Di Giulia Guazzaloca (Università di Bologna)

In Europa la Seconda Guerra mondiale si era conclusa da pochi mesi quando lo storico Alan J.P. Taylor lanciò alcune provocatorie domande dai microfoni della BBC, domande a suo avviso imprescindibili per il futuro delle liberal-democrazie. Registrando il generalizzato entusiasmo degli europei per la «pianificazione» e l’intervento della «mano pubblica», si chiedeva se possa esistere «la libertà senza il capitalismo» e se sia possibile «conciliare il collettivismo economico con l’individualismo intellettuale». «Da parte mia – concluse – se ho fiducia in qualcosa è in questo: il Continente che ha dato i natali sia a Rousseau che a Marx, che ha prodotto tanto la Dichiarazione dei Diritti dell’Uomo quanto il Manifesto Comunista, produrrà anche una risposta al problema del nostro tempo». Taylor aveva dunque colto il nodo cruciale da cui prese le mosse la rilegittimazione dei sistemi politici europei dopo il 1945: se la domanda di «socialismo» appariva difficilmente eliminabile nell’Europa distrutta dalla guerra, essa doveva però conciliarsi con la grande lezione dell’umanesimo liberale: la libertà e i diritti individuali. In Gran Bretagna (e non solo) a tracciare la strada di questa conciliazione furono proposte di politica economica elaborate da John M. Keynes e da un altro brillante economista liberale, William Beveridge.

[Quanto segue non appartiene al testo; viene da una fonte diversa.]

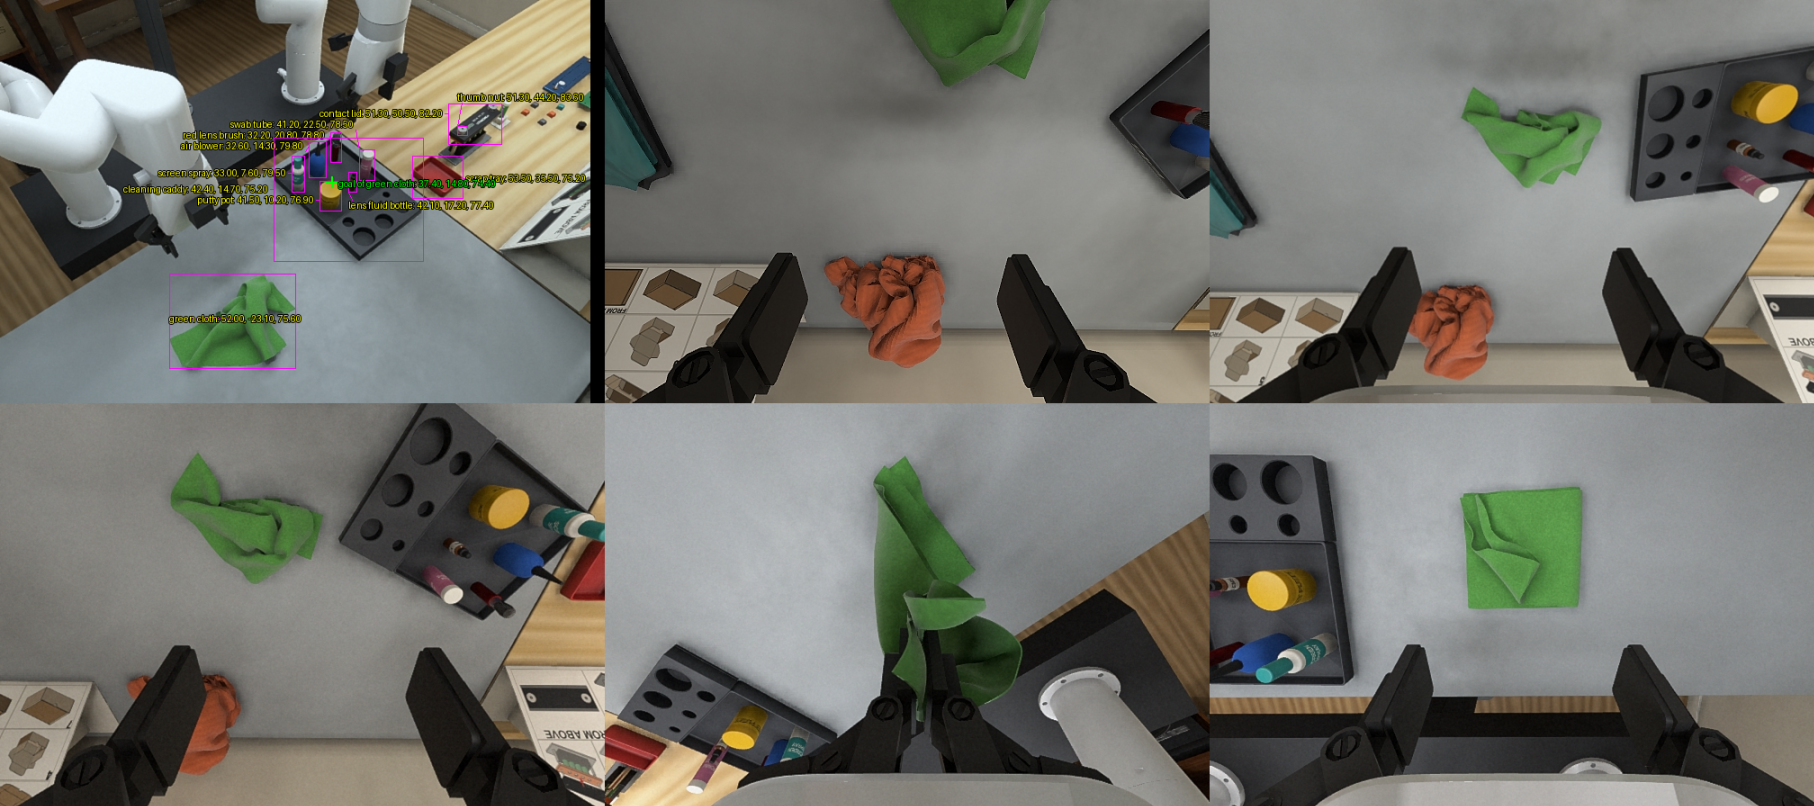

Già direttore della London School of Economics dal 1919 al 1937 e in seguito dell’University College di Oxford, Beveridge balzò agli onori delle cronache nel 1942 quando il capo del governo Winston Churchill gli affidò la presidenza di una commissione incaricata di elaborare un piano di previdenza sociale per il dopoguerra. Il rapporto finale, intitolato Social Insurance and Allied Services ma noto fin da subito come Rapporto Beveridge, venne pubblicato nel dicembre 1942 e, nonostante il carattere tecnico e specialistico, fu un successo clamoroso in Gran Bretagna e all’estero con decine di migliaia di copie vendute in poche settimane. Vi si proponeva un piano di sicurezza sociale, basato su proposte concrete e realizzabili, di tipo universalistico e tale da fornire a tutti i cittadini un livello accettabile di sostentamento; come disse Churchill, era un programma di tutela sociale «dalla culla alla tomba». L’ambizione di Beveridge era infatti quella di eliminare la povertà attraverso un piano integrato e onnicomprensivo di assicurazioni sociali, includenti il servizio sanitario nazionale, misure contro la disoccupazione, sgravi fiscali per i figli a carico. L’insieme di tali misure avrebbe dovuto garantire la «liberazione dal bisogno» che tuttavia, secondo Beveridge, era «solo uno dei cinque giganti sulla strada della ricostruzione» e, in fondo, «il più facile da combattere»; gli altri erano la malattia, l’ignoranza, lo squallore e la disoccupazione. Si trattava di un programma innovativo e ad ampio raggio, ben oltre il semplice contrasto alla povertà da cui pure aveva preso le mosse, fin dalla metà dell’Ottocento, la cosiddetta «questione sociale». 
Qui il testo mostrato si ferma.